India's biggest cigarette maker by revenue ITC rose 2.07% to Rs 212.60. The company reported 15.79% rise in net profit to Rs 830.72 crore on 12.90% increase in sales to Rs 3595.39 crore. The company declared the results during market hours today.

India's biggest dedicated housing finance firm by revenue, Housing Development Finance Corporation (HDFC) fell 1.05% to Rs 2819. HDFC reported net profit of 82.54% rise in net profit to Rs 648.93 crore on 47.83% increase in sales to Rs 21,50.35 crore in Q3 December 2007 over Q3 December 2006. The sharp surge in net profit was due to one-off gains.

Lumax Industries slumped 11.03% to Rs 338.05 after the auto parts maker said its board would meet on 30 January 2008 to consider closing its Chennai unit and the sale of its assets.

Diversified firm Jaiprakash Associates rose 1.38% to Rs 418.95 on reports the company bagged the Rs 40,000 crore Ganga expressway project in Uttar Pradesh.

Engineering firm Artefact Projects fell 0.98% to Rs 174.90. The company said on Thursday, 17 January 2008 its board has approved raising upto Rs 30 crore through equity or debt.

Entertainment firm Pyramid Saimira Theatre rose 0.79% to Rs 454.80. The company said on Thursday, 17 January 2008 it will raise about $400 million (Rs 1,600 crore) from the global market by March 2008. The funds raised will be used to consolidate the company’s international businesses and pursue plans for global acquisitions and expansion.

Shipping firm Essar Shipping was locked at upper limit of 5% at Rs 232.45 on reports that the company may merge a group company Essar Oilfield Services with itself, hoping to increase its stock market value through the addition of this high-potential and fast-growing business.

Reliance Industries clocked the highest turnover of Rs 493.87 crore on BSE. Housing Development Finance Corporation (Rs 414 crore), Reliance Natural Resources (Rs 389.07 crore), Reliance Energy (Rs 320.49 crore) and ICICI Bank (Rs 221.42 crore), were the other turnover toppers on BSE in that order.

Ispat Industries reported highest volume of 1.24 crore shares on BSE. Reliance Petroleum (1 crore shares), NTPC (73.34 lakh shares), Spice Communications (45.43 crore shares) and IDBI (38.08 crore shares), were the other volume toppers on BSE.

Major European markets recovered after trading in red earlier in the day.
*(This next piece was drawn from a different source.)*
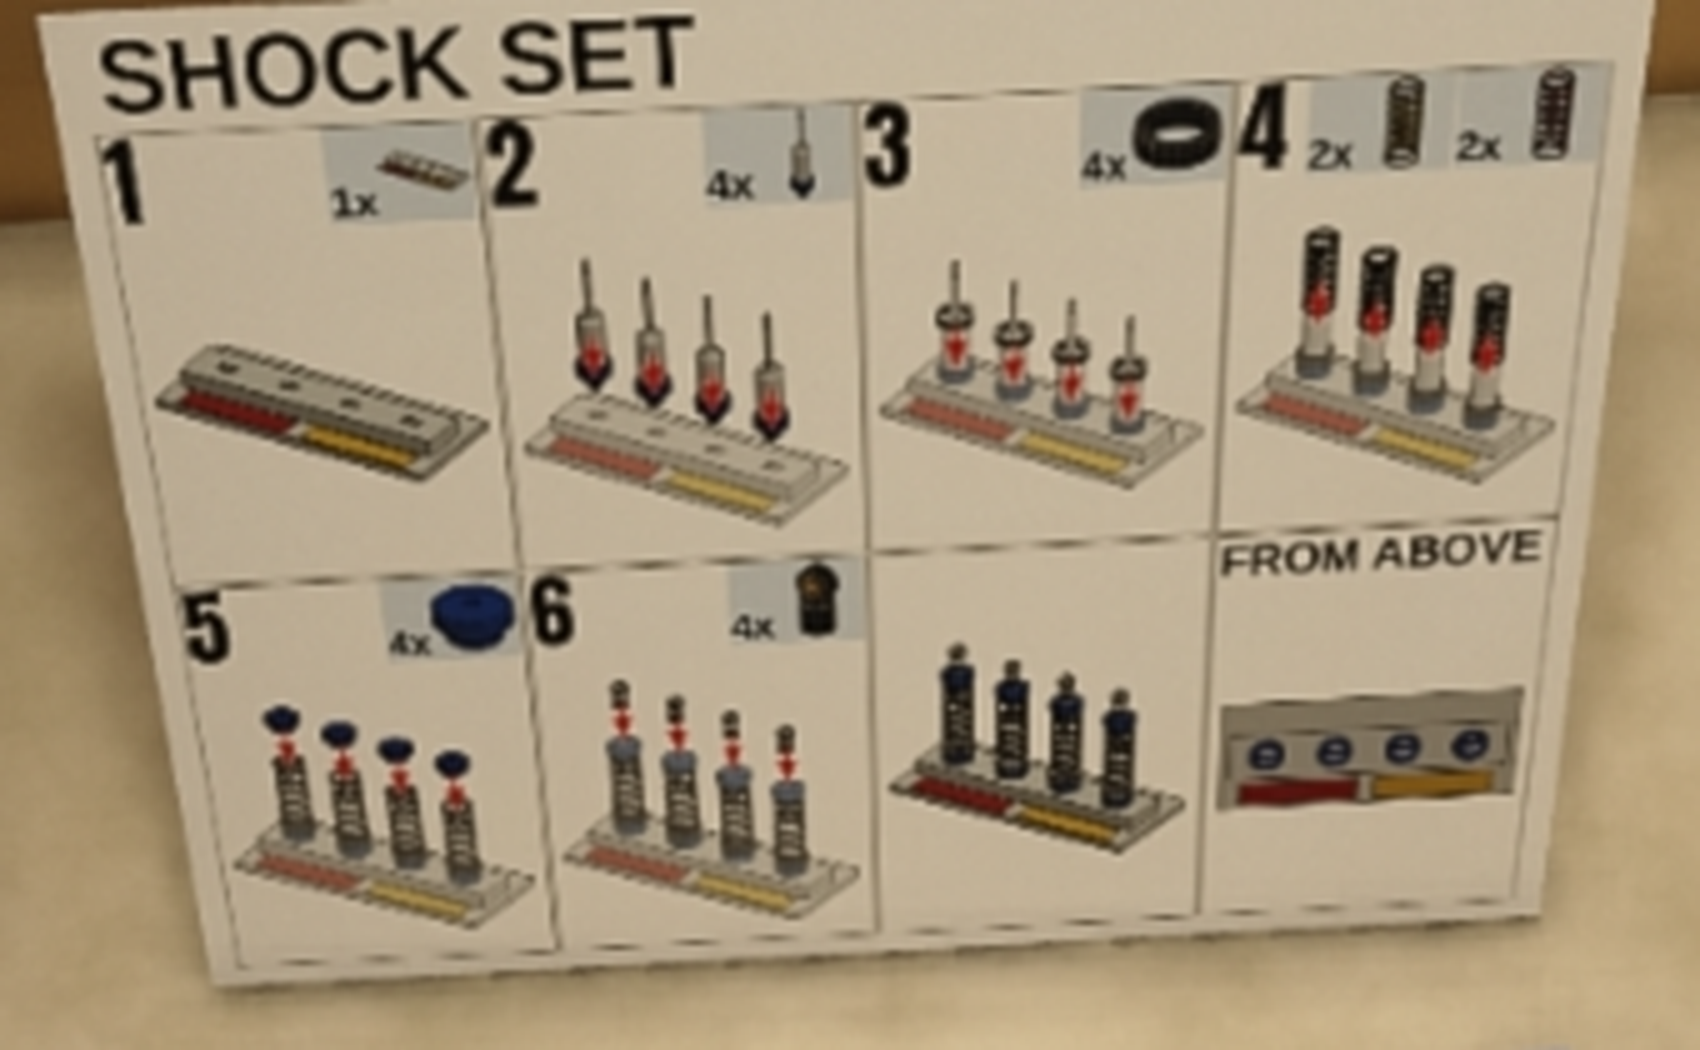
In Europe, key indices in UK, and France were up by 0.28% to 1.32%. However, Germany’s DAX was down 0.07%

Asian markets reversed early losses on growing hopes for measures to boost the US economy from President George W. Bush. Key benchmark indices in China, Hong Kong, Taiwan, Japan and South Korea were up 0.35% to 1.02%. Bush told lawmakers on Thursday, 17 January 2008, he wants tax rebates for families and breaks for businesses to boost the struggling US economy.

US stocks fell sharply on Thursday, 17 January 2008, as news of a plunge in regional factory activity and a hefty loss at Merrill Lynch further clouded an increasingly dire view of the US economy. The Dow Jones industrial average plunged 306.95 points, or 2.46%, to close at 12,159.21, on Thursday. The Standard & Poor's 500 Index lost 39.95 points, or 2.91%, at 1,333.25. The Nasdaq Composite Index shed 47.69 points, or 1.99%, at 2,346.90.

In one of the strongest signals yet that the economy is at high risk of contracting, the Philadelphia Federal Reserve Bank said mid-Atlantic factory activity has slowed much more than expected to levels that typically signal recession.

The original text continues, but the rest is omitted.